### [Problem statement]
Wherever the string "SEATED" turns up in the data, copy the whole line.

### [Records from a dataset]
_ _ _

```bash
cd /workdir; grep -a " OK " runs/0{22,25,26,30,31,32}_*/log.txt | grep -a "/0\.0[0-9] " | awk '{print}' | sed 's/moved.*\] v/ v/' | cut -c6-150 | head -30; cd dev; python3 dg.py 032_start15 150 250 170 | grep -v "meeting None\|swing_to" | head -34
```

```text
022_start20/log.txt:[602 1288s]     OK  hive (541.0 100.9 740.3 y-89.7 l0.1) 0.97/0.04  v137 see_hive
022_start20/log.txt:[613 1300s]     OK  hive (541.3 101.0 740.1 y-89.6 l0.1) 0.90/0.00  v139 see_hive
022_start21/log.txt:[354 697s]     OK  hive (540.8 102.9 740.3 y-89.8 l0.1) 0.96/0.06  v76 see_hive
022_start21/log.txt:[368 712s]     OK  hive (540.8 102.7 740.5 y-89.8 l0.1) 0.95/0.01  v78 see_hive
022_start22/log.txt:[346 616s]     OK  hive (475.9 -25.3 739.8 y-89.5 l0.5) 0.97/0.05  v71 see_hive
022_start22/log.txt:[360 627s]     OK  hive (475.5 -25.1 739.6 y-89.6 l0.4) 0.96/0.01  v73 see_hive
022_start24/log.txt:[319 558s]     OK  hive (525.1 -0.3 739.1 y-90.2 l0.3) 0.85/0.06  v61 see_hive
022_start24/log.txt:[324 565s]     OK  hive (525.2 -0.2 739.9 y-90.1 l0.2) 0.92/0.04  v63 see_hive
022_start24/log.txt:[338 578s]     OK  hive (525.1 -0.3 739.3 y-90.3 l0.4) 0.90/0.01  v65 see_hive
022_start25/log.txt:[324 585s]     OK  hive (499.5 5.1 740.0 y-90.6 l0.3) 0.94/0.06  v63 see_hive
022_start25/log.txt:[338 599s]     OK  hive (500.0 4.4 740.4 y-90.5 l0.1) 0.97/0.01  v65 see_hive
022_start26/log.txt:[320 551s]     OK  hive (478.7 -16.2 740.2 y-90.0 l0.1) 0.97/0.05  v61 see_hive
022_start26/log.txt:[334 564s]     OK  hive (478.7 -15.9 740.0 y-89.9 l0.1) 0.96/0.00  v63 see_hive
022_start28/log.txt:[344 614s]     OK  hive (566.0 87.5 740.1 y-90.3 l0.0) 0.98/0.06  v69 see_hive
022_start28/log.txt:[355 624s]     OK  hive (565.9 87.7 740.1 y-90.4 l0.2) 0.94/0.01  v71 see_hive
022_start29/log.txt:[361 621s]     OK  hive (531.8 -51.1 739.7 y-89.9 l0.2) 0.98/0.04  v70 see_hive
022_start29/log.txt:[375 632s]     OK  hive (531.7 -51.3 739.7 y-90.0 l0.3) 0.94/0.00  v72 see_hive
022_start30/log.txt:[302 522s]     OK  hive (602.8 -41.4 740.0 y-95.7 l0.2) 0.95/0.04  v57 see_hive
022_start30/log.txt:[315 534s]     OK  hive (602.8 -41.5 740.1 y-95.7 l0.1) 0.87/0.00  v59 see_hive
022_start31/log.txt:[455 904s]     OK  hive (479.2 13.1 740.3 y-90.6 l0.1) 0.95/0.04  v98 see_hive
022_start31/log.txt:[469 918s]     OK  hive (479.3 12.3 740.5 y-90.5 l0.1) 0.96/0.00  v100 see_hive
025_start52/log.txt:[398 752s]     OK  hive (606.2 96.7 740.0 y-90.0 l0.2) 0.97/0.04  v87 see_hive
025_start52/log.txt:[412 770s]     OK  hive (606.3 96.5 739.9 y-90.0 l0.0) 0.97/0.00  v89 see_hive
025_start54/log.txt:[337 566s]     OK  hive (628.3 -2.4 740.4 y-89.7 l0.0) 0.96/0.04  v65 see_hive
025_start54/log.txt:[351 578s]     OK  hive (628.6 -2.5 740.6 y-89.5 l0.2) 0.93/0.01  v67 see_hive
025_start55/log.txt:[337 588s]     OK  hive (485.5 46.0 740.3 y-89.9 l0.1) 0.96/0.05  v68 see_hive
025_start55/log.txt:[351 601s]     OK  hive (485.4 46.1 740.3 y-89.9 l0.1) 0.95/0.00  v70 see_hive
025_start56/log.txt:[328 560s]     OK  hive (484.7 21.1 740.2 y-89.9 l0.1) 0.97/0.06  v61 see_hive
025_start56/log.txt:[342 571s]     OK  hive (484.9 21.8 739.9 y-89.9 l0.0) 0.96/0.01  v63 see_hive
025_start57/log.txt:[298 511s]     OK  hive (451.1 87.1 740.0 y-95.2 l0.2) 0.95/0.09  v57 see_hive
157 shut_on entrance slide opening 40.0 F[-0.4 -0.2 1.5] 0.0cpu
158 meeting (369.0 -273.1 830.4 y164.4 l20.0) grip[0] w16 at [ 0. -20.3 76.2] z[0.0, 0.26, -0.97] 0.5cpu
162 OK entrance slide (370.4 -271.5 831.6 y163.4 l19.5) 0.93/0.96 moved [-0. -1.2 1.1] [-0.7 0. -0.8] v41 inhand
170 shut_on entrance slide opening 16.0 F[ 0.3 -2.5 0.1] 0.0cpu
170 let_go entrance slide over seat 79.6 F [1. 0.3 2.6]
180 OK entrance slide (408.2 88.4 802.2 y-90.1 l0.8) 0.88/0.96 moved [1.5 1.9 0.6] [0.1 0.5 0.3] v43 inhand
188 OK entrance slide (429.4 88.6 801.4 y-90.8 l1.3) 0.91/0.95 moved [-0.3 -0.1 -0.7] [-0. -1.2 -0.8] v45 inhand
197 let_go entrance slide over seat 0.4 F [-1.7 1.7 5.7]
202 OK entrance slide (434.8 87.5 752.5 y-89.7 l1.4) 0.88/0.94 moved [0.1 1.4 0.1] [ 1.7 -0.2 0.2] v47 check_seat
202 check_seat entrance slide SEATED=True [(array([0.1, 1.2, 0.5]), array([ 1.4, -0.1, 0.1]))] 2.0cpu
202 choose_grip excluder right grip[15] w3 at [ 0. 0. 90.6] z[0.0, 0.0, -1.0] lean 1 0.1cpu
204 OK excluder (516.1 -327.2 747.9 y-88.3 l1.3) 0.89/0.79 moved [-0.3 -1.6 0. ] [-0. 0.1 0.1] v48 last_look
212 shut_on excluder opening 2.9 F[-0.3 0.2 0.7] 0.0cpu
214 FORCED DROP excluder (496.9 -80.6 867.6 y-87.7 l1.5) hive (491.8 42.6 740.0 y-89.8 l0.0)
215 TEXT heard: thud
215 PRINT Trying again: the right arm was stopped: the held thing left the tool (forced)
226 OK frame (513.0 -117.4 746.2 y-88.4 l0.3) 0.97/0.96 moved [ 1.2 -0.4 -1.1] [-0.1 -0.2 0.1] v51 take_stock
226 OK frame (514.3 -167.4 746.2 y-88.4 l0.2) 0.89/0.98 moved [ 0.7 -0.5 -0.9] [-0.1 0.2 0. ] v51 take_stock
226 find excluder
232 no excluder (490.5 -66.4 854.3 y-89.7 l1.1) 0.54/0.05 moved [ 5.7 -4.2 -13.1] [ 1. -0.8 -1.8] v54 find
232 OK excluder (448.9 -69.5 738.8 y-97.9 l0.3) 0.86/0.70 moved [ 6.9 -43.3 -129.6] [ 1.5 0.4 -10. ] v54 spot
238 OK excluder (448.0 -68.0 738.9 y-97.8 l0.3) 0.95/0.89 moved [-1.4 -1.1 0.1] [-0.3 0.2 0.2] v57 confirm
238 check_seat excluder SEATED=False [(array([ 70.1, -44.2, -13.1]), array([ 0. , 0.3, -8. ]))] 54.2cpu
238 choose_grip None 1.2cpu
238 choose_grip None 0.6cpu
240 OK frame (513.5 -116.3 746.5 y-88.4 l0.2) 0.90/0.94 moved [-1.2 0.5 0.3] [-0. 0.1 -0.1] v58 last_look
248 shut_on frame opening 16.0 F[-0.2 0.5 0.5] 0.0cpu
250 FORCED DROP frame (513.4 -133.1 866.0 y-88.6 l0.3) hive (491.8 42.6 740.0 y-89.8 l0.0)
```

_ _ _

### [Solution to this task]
202 check_seat entrance slide SEATED=True [(array([0.1, 1.2, 0.5]), array([ 1.4, -0.1, 0.1]))] 2.0cpu
238 check_seat excluder SEATED=False [(array([ 70.1, -44.2, -13.1]), array([ 0. , 0.3, -8. ]))] 54.2cpu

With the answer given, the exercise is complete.